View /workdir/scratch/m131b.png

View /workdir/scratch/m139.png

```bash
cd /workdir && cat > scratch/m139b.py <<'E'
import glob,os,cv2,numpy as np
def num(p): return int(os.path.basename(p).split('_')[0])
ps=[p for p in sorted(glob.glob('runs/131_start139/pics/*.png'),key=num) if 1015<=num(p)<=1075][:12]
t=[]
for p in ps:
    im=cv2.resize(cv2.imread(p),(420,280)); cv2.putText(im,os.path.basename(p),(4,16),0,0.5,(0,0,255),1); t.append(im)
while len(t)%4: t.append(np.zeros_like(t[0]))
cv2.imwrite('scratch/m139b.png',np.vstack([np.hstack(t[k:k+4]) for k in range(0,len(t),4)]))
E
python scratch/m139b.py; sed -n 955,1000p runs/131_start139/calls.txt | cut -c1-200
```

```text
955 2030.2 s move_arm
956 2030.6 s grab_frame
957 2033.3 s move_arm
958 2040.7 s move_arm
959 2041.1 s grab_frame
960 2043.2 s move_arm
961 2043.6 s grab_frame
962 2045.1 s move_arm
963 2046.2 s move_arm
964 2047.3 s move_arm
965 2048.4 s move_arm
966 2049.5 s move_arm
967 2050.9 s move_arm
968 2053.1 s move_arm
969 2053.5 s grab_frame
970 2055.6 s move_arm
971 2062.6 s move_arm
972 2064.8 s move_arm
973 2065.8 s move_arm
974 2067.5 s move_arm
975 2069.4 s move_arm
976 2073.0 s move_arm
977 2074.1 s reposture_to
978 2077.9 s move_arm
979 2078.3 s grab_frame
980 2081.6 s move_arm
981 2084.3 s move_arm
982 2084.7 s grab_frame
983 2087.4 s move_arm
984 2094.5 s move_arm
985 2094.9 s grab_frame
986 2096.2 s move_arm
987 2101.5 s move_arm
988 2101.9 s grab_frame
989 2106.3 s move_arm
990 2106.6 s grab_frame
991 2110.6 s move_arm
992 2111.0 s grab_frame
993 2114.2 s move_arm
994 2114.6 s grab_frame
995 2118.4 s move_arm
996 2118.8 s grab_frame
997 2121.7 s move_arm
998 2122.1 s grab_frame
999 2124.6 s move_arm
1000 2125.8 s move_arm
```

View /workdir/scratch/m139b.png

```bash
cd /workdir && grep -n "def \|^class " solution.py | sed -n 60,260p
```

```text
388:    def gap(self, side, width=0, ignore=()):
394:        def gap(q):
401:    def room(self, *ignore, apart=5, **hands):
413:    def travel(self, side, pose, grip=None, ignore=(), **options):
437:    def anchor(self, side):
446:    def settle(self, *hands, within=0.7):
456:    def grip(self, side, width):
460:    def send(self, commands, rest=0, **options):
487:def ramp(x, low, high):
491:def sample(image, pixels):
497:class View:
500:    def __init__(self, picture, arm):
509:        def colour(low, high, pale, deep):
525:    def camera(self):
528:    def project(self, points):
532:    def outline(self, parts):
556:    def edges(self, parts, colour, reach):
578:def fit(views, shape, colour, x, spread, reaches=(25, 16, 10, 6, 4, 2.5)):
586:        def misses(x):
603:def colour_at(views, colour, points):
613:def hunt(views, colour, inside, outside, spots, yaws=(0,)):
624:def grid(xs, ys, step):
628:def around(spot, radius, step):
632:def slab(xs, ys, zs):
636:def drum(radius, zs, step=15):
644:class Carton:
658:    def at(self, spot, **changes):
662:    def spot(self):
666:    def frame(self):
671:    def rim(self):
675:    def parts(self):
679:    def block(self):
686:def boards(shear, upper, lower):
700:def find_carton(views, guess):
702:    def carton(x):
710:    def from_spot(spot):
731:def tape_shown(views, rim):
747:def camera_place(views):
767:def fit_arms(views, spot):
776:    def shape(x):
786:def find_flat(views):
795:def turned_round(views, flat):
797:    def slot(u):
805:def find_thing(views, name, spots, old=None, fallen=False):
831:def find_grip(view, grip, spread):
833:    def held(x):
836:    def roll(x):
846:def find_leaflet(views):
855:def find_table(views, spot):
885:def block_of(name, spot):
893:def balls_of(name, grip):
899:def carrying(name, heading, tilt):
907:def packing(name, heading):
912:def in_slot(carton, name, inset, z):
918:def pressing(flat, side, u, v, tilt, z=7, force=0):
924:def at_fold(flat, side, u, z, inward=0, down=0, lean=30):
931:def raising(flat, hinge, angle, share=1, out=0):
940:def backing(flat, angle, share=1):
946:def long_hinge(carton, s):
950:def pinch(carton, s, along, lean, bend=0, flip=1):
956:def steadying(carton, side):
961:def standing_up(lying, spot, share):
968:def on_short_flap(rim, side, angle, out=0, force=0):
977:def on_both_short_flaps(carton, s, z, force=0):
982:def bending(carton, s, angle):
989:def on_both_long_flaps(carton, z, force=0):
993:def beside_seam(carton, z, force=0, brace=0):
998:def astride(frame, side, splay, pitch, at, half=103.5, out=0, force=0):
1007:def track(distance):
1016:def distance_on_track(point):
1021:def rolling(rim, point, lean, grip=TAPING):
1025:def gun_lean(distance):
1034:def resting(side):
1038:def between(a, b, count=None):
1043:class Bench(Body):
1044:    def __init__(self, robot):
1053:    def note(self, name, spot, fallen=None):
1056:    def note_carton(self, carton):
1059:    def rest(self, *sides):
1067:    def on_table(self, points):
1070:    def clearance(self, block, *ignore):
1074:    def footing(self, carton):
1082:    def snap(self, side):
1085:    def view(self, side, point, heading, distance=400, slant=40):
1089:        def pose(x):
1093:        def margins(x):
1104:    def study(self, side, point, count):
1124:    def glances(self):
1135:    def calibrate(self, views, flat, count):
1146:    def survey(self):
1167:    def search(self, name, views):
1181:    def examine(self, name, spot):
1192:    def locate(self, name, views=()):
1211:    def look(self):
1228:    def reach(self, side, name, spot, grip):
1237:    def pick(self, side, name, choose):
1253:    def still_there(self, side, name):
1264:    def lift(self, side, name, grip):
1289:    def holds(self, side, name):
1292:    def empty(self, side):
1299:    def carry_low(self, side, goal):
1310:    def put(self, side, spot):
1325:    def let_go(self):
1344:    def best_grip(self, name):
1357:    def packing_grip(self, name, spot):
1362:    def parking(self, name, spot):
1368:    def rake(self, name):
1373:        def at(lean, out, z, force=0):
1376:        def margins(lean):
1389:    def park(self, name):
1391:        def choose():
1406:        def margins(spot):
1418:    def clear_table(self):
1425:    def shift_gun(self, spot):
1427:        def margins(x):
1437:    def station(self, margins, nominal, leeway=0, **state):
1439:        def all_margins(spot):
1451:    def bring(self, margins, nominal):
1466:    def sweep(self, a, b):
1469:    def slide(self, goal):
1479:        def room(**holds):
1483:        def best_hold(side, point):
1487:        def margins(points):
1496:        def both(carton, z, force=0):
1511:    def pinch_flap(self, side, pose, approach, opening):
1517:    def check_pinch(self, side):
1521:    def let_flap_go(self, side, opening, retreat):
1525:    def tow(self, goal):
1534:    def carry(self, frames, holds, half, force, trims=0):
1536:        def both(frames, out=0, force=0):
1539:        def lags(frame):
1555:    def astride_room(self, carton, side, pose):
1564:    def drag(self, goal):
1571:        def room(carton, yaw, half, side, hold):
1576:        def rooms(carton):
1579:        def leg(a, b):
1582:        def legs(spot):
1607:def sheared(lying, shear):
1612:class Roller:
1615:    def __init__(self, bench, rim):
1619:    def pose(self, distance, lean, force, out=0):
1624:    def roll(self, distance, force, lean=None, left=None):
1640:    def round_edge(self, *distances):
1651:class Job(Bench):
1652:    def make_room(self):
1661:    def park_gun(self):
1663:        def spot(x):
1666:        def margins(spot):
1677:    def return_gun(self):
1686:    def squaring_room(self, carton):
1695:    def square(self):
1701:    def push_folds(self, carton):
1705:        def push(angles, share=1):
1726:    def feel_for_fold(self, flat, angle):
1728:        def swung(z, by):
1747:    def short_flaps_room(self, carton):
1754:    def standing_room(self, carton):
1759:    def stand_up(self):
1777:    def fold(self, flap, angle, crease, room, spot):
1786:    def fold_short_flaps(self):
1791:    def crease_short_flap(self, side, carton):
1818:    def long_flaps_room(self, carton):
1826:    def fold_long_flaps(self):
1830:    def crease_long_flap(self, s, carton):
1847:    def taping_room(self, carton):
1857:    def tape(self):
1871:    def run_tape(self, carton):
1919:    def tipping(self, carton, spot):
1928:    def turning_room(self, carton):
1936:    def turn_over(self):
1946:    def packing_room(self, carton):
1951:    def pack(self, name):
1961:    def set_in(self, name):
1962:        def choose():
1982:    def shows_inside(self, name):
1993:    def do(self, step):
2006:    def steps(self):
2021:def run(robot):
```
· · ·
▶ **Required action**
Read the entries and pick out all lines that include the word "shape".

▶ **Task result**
578:def fit(views, shape, colour, x, spread, reaches=(25, 16, 10, 6, 4, 2.5)):
776:    def shape(x):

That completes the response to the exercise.